You mentioned your love for open access journals, do you know about the Russian approach to open science, Sci Hub?
That is such good news!
If I heard right, they are producing kerosene from 15kW solar collector. That is around 80kWh of solar per day. Kerosene contains 10.35kWh per litre, so with an efficiency of around 4%, means they can produce 3.2kWh of energy as kerosene or around 0.3L each day.
At 20% efficiency that would mean around 1.2L per day from a 15kW solar collector.
We will need to scale this up to the point where we satisfy all the fossil fuel needs of the world and then have excess production that we can pump back into oil wells to start removing the excess CO2 from the air.
So we have the technology, just needs massive scaling. Question is; is the current capitalist system capable of doing this in the time required to avoid catastrophic climate change?
if you get the renewable energy for nothing then the efficiency is less relevant and the waste heat can be repurposed.
The exhaust gas temperature of a gasoline engine can be driven up to 1200°f if you run it lean. Stick a catalyst in there and turn your exhaust back into fuel. Syngas combustion exhaust is water and CO2 right?
Gud vid Bob.
You do not even need solar, a deep well geothermal plant can do the same thing 24 hours a day.
Solar to petrol!
People in India are combining hydrogen and carbon dioxide to make fuel for automobiles. A vehicle runs just like it was gasoline.

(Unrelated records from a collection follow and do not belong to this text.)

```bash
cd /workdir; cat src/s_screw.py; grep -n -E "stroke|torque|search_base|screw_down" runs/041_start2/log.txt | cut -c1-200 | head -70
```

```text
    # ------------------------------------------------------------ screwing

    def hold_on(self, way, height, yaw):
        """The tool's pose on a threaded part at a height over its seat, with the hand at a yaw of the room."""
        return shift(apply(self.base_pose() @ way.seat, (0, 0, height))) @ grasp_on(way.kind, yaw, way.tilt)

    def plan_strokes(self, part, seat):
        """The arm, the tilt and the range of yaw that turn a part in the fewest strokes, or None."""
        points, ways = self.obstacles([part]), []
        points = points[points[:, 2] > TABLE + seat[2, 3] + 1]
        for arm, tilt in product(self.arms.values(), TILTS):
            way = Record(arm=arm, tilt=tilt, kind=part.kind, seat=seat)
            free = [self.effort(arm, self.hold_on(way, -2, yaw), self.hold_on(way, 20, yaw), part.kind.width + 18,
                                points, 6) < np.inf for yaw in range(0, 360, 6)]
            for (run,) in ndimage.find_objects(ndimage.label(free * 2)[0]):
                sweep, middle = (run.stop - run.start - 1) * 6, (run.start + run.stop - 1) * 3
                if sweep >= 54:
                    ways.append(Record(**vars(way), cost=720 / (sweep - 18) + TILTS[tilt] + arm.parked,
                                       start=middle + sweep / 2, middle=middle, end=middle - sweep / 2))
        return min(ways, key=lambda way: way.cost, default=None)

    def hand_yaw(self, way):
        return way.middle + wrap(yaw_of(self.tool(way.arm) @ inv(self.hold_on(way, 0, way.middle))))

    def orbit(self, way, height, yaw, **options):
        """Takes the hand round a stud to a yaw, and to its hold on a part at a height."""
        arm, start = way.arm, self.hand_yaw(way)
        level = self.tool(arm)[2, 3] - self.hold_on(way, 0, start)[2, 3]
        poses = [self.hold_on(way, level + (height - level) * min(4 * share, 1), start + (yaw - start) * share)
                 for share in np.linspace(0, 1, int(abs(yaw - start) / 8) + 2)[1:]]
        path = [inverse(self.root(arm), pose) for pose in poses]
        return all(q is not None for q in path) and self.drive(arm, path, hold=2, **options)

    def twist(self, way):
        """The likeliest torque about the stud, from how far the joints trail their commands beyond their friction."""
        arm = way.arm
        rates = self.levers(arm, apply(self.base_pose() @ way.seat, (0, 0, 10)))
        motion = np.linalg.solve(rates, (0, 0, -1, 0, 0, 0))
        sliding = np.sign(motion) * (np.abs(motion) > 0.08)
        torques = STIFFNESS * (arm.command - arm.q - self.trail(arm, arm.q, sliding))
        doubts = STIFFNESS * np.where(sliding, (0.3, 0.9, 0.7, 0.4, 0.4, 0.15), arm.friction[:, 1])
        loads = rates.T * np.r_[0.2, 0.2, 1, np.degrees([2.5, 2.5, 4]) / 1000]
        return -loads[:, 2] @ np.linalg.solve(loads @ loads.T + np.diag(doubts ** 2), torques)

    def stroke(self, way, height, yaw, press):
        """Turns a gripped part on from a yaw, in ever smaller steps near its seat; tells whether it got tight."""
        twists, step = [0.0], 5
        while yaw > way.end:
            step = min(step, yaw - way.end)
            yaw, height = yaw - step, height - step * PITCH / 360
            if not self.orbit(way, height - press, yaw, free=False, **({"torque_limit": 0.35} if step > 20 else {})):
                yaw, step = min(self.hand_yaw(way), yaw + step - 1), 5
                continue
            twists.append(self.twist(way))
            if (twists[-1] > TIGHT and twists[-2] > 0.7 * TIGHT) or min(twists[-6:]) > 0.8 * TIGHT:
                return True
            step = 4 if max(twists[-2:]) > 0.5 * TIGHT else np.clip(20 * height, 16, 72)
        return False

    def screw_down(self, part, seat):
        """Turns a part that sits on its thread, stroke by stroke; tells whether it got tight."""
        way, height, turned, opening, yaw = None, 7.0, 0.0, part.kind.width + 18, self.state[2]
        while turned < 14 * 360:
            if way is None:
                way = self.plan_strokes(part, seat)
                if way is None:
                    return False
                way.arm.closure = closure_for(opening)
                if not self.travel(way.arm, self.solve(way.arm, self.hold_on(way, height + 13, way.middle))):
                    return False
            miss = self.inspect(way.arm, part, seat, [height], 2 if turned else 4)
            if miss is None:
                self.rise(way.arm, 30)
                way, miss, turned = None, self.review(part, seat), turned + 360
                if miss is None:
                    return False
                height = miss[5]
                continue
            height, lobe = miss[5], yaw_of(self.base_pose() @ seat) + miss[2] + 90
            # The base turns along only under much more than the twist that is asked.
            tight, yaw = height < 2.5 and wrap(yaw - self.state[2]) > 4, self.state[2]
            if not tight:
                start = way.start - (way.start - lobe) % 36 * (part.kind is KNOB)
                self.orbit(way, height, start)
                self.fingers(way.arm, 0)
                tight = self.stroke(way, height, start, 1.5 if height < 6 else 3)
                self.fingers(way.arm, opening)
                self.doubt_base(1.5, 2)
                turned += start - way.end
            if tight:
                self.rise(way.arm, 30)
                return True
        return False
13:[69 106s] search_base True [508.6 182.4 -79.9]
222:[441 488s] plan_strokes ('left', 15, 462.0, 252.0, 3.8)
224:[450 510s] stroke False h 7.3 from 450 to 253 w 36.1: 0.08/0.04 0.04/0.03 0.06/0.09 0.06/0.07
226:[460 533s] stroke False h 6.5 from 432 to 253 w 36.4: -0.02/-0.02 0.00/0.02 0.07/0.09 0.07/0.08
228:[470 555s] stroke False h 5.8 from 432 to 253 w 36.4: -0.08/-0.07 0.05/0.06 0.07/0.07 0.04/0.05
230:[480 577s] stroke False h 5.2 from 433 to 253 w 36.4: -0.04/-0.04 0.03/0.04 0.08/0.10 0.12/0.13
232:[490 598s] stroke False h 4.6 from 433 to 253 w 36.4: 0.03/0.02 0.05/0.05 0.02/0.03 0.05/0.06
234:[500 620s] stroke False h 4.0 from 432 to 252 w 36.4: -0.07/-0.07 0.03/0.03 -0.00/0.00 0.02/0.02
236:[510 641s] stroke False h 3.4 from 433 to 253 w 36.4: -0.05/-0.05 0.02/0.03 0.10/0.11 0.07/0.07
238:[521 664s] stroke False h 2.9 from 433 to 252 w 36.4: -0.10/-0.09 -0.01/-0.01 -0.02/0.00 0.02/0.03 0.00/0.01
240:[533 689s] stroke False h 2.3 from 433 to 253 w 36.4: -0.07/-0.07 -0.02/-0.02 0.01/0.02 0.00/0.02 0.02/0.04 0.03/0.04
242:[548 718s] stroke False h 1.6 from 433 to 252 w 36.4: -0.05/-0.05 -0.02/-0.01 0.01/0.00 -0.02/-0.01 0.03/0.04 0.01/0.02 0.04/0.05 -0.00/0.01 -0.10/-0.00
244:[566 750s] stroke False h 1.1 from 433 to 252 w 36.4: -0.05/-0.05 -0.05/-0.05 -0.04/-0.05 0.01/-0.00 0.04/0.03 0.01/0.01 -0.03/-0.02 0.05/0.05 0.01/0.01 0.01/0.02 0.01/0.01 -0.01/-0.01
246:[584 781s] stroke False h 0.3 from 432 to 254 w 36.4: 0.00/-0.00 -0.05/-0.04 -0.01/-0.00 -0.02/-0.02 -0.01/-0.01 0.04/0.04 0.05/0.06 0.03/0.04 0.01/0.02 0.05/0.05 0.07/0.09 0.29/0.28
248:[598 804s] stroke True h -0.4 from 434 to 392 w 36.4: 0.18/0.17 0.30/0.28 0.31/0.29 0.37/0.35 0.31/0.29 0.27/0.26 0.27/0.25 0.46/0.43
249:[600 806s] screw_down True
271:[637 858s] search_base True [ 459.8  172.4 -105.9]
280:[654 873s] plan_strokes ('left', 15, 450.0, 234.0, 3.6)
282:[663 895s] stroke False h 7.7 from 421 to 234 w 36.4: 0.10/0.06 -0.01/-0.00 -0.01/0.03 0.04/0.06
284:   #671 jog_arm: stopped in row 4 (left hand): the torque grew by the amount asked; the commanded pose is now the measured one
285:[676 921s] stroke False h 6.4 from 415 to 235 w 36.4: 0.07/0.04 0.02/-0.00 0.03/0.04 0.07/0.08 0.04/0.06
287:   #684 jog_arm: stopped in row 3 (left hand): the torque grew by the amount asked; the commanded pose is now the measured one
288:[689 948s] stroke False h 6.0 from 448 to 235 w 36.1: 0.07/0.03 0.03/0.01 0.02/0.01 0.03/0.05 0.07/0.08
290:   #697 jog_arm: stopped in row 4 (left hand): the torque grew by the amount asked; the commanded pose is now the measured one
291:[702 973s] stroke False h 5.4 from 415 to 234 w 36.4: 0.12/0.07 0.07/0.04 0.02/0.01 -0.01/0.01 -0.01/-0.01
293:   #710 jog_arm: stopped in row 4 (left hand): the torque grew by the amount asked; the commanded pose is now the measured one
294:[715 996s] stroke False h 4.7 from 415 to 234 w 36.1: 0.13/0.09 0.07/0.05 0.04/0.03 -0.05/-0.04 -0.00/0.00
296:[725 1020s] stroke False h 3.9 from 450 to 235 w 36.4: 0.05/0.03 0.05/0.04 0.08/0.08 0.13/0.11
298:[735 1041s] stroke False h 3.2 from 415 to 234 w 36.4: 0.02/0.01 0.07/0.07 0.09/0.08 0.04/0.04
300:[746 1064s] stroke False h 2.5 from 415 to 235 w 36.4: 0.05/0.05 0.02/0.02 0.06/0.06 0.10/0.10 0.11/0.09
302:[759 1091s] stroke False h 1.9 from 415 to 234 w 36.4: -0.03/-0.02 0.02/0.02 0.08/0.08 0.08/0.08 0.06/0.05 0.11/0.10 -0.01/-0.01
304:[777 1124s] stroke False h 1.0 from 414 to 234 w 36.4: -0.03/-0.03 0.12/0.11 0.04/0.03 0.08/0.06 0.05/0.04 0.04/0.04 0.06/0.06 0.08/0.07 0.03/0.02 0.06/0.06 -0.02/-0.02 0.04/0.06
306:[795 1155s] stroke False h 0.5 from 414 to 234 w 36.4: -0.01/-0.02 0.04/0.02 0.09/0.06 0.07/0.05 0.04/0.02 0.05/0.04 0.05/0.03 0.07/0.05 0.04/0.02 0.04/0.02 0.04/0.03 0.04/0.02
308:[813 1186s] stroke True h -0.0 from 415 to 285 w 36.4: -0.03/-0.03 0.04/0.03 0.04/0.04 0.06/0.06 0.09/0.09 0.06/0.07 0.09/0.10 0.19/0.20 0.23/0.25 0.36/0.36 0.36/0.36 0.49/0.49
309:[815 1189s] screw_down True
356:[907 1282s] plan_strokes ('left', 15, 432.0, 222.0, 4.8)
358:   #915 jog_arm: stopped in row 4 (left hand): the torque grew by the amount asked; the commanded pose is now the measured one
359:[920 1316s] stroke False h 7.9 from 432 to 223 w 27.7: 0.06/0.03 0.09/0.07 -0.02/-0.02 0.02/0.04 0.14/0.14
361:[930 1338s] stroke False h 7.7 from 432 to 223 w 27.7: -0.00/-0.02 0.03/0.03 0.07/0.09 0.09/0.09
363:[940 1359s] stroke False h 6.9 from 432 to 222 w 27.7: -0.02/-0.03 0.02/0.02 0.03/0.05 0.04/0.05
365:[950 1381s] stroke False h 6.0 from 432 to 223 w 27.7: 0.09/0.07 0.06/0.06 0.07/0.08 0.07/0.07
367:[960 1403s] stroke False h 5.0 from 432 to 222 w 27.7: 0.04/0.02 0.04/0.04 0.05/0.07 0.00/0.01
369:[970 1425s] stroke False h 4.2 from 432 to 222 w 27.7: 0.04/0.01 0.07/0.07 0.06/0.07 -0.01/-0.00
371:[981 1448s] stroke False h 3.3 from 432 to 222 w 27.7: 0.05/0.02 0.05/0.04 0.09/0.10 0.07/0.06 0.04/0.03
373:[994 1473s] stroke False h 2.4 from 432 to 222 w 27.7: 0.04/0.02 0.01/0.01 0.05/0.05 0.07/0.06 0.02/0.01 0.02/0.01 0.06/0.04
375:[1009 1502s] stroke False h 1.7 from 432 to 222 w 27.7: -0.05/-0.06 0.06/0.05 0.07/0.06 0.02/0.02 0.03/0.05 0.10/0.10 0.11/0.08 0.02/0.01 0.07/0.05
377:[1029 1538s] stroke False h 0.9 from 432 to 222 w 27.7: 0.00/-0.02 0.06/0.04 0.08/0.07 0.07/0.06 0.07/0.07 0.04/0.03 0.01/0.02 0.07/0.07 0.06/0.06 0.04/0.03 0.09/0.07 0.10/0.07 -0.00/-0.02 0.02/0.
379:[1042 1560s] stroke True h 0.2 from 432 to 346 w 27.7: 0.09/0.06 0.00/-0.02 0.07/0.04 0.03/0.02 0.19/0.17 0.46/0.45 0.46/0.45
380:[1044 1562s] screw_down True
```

If it's carbon neutral, does that make it perpetual?
Hmmm, mushrooms exhale CO2. Could a mushroom production facility power itself using its own exhaust? Perspiring minds want to know!
Isn't it easier to turn wood into petrol?
Carbon Monoxide a bit dodgy
Could you run an engine on syngas by heating cerium oxide with that same engine? If you could then why not run a car on water?
Heresy
People don’t understand about energy density. Your heresy is not heretical at all.
Generate electricity from burning coal and convert the C02 into motor fuel.
If you happen to have access to an active volcano...
By the time the production gets to 20% batteries will have increased in efficiency and be available for use in long range aircraft.
Batteries will .Never. be used for long-range aircraft, shipping, rail, or anything else. Write that down and remember it.